Monday, January 27, 2014

Writiing it All Down


Writing It All Down: A  Garden Journal

 How do you keep track of what’s going on in your garden? I’ve seen everything from scrap paper tacked on the garden shed wall to elaborate spread sheets on the computer (horrors, who has time for that?).

I have always admired those beautifully done garden journals with charming little colored-pencil sketches and prose-y writing in a delicate hand. I can’t tell you how much I would love to do one of those, and how many I have started, only to have them disintegrate into a mess of lists, clippings, hasty sketches and stuffed full of would-be catalog orders and confirmations in a matter of weeks. By that time I have lost track of most of my colored pencils anyway and it’s a welter of skipped pages and crossed off bits because I can’t find my eraser and besides I’m writing in it in ballpoint pen. It’s got dirt on it from being dragged out into the garden, some of the pages are slightly wavy and a bit blurred from having gotten wet, and my scribbles have started to look like a Hobbit got hold of it and wrote something in Middle Earth language.

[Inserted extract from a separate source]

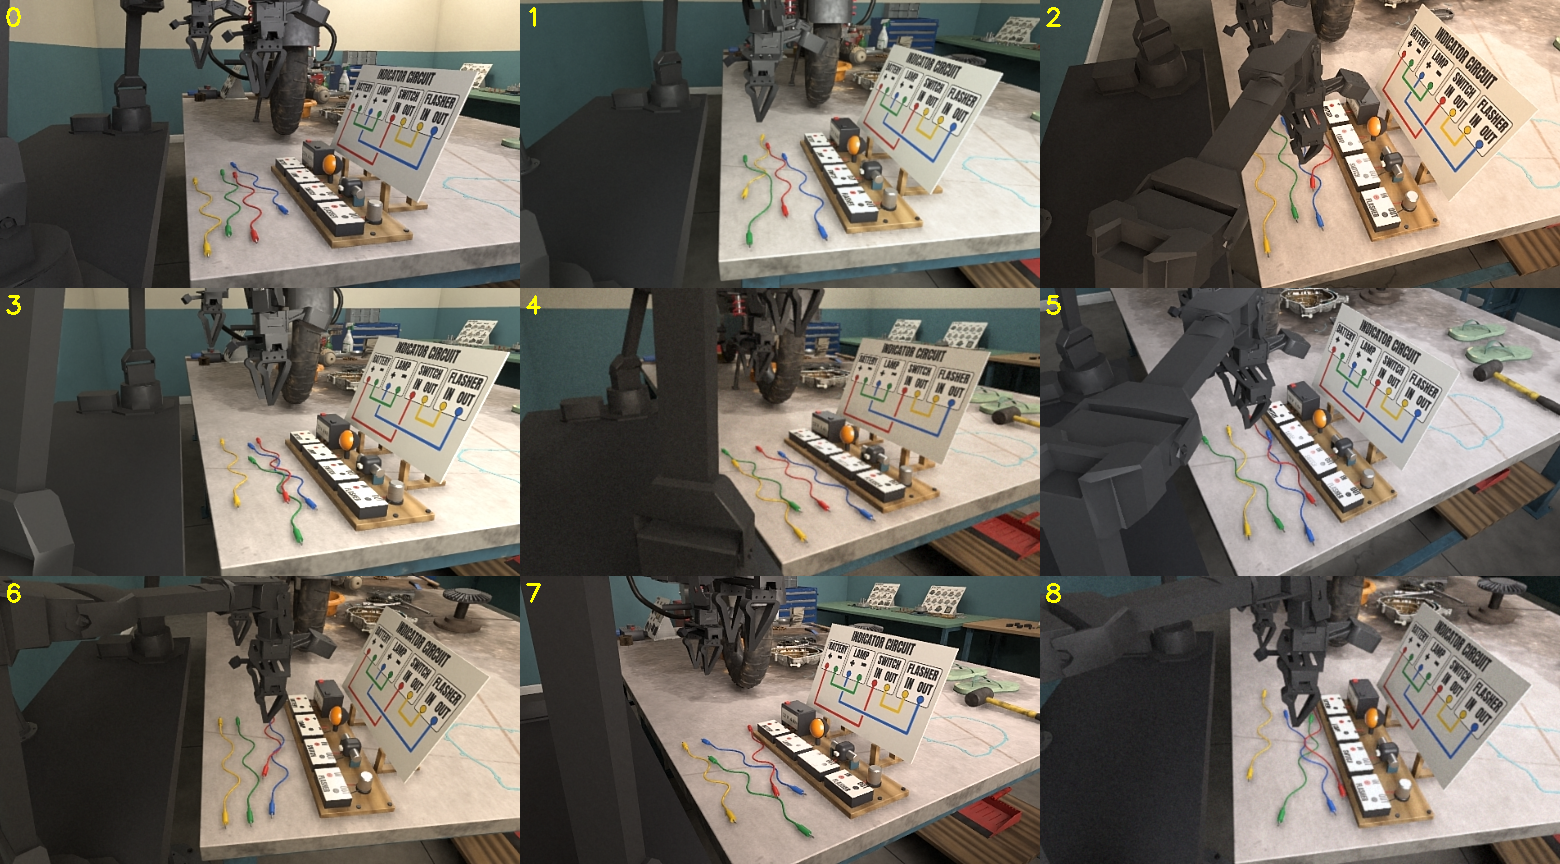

But I still persevere. I take it with me on garden tours, jotting down names of plants I covet and think I really must find, and it goes along to the nurseries and garden centers we visit and nearly every place else. It lives in my tote bag in the spring and summer, (along with my pruners and a small trowel) because, I never know when it might have to be consulted, or something written down. It’s filled with dry pressed flowers, lots of business cards, plant tags, sticky notes, a feather or two, hasty one-line thoughts I don’t want to forget for my blog or column, an occasional quote or poem that I find or write along the way, brochures, addresses of places I want to visit,  garden tours I don’t want to miss, notes for talks I have to give, and sundry other garden and nature bits and pieces.

My garden journal is truly one of my most valuable garden tools, especially with a garden this size.  I record when and what plants I’ve acquired, and I keep notes on what succeeded well (or too well!) and what plants were dismal failures, never to take up soil space again here. Then there are the interminable lists; we have over 500 hostas and when visiting a nursery I need to know that I’m not duplicating them. I keep track of the earliest blooming crocuses, the weather, plant combinations I see and want to try, changes I want to make, what needs divided or relocated. Spring to-do-lists are made in the fall and winter, fall lists in the spring, daily lists every day; not that we always get around to doing all of them. It’s my memory, my nudge when I get lazy, my dialogue with my garden world and the environment.
 

 

A garden journal need not be one of those fancy, prettily bound books from the bookstore, though you might write in it more often if it is. Mine is one of those 5”x 8” blank diaries, a good size to carry along; but it could be a spiral notebook, a sketch diary, a composition book, or even an old zippered Dayrunner that you don’t use any more. (Those are handy, stuff doesn’t fall out of them and you won’t lose your pencil.)  

I’ve divided my pages with tabs to make it easier to find what category I’m looking for, and glued an envelope to the inside back cover. I think that when this one is finally filled, my next one might be loose leaf so I can rip out pages and add new ones, maybe a pocket or two for all those bits and pieces that I keep poking in there, and a few of those plastic photo pages for clipped pictures.

And yes, I’ve actually considered trying to keep track of all my stuff on an iPhone—if I had one—but I couldn’t press flowers and leaves, or tuck feathers in it, and I would probably drop it in the pond or leave it out in the garden—so that thought flitted out of my mind as quickly as it went in.

Whatever form your garden journal takes really isn’t important; what matters is that you get into the habit of using it.  And before long, one will become such an indispensible part of your life that you’ll wonder how you ever knew what you were doing with anything in your garden without it.
 



 
“Always carry a notebook. And I mean always. The short-term memory only retains information for three minutes; unless it is committed to paper you can lose an idea for ever.”
Will Self


 Learn to be an observer in all seasons. Every single day, your garden has something new and wonderful to show you.

 
My green thumb came only as a result of the mistakes I made while learning to see things from the plant's point of view.